10 Ways To Reduce Fat In Arteries
Reducing the fat in your arteries naturally begins by reducing the fat in your body, and this means convincing your body to release the fat instead of storing it.
There are several factors to consider. If you have a low body mass index (BMI) and are very active, fat is most likely used immediately and is not stored to a great extent. But if you are not active, the fat not used is stored. This is a simple concept, and most people understand it well. The trouble is that they think that by limiting their calories enough, that there will be no unused fat, and thus none stored, and they don’t understand why.

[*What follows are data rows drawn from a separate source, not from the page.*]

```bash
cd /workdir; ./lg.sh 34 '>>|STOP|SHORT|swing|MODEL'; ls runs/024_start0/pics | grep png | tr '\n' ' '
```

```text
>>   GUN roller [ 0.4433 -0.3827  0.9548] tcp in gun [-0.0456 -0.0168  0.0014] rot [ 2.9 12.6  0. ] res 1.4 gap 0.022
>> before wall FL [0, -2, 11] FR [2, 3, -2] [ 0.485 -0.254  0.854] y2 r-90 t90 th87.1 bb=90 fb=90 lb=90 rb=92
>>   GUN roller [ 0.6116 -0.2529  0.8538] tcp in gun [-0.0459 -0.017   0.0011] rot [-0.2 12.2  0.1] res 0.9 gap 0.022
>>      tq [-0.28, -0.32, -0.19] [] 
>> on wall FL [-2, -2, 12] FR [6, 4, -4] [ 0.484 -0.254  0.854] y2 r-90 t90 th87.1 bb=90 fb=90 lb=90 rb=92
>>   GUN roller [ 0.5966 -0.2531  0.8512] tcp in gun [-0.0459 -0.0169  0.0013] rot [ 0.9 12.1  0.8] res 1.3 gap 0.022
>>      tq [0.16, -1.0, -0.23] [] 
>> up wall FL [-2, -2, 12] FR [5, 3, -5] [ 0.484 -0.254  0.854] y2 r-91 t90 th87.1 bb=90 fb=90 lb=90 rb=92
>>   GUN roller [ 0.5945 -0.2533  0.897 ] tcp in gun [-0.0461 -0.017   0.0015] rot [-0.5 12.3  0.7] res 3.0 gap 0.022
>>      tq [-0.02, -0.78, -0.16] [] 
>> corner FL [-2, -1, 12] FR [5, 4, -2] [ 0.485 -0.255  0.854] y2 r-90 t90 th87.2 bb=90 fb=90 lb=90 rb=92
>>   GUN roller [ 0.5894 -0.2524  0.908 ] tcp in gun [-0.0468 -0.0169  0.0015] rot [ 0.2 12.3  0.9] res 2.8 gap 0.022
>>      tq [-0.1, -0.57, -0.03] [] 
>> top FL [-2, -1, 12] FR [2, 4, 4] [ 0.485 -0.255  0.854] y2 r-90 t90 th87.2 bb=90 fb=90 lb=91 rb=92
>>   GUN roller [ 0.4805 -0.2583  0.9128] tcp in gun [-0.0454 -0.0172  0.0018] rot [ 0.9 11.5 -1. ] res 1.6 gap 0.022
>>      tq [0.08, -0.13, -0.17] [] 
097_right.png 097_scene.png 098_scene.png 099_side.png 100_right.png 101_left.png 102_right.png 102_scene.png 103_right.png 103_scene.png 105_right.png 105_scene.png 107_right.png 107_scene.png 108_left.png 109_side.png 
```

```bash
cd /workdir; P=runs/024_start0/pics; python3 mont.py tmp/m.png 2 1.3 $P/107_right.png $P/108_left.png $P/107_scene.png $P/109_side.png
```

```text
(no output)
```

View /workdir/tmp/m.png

To understand why, you must take a long view of human development. While science isn’t really sure how long humans have been under development, we can be sure that it’s been long enough that abundant food is available in many cultures without the physical exertion it historically took to feed ourselves. We no longer have to spend long hours every day hunting – or gathering – food. Even when we began to grow food, it was still a physically grueling process, and there were always lean times, particularly in the winter months. It’s only been the last hundred years ago that technology and transportation virtually eliminated seasonal food shortages. So, in the big picture, humans have spent a very short amount of time being well-fed, and our bodies still react in a life-protecting mode, holding on to fat longer than actually needed. The big clue to release fat stores was not the lack of food, or even physical exertion. It was the amount of sleep and quality of rest that cued it to relax and let go of the fat circulating in your bloodstream.
So, besides lots of sleep and relaxation, what can you do to reduce fat in your arteries? Let’s look at the list:
Ten Ways to Reduce Fat in Arteries
- Sleep – we just discussed how important sleep is in reducing fat from your body. Relaxation may be difficult for you to get used to, but there are a myriad ways to calm your mind and invite sleep. Meditation is a good start.
- Eat the right fats – Fats are not all equal. Saturated and hydrogenated fats are the most harmful in your bloodstream, raising your bad (LDL) cholesterol while lowering you good (HDL) cholesterol counts. They also increase lipoprotein A – which directly contributes to plaque build-up in your arteries. Animal fats are saturated, many vegetable oils are hydrogenated and added as extra ingredients to many processed foods.
Read the labels and know what you’re eating.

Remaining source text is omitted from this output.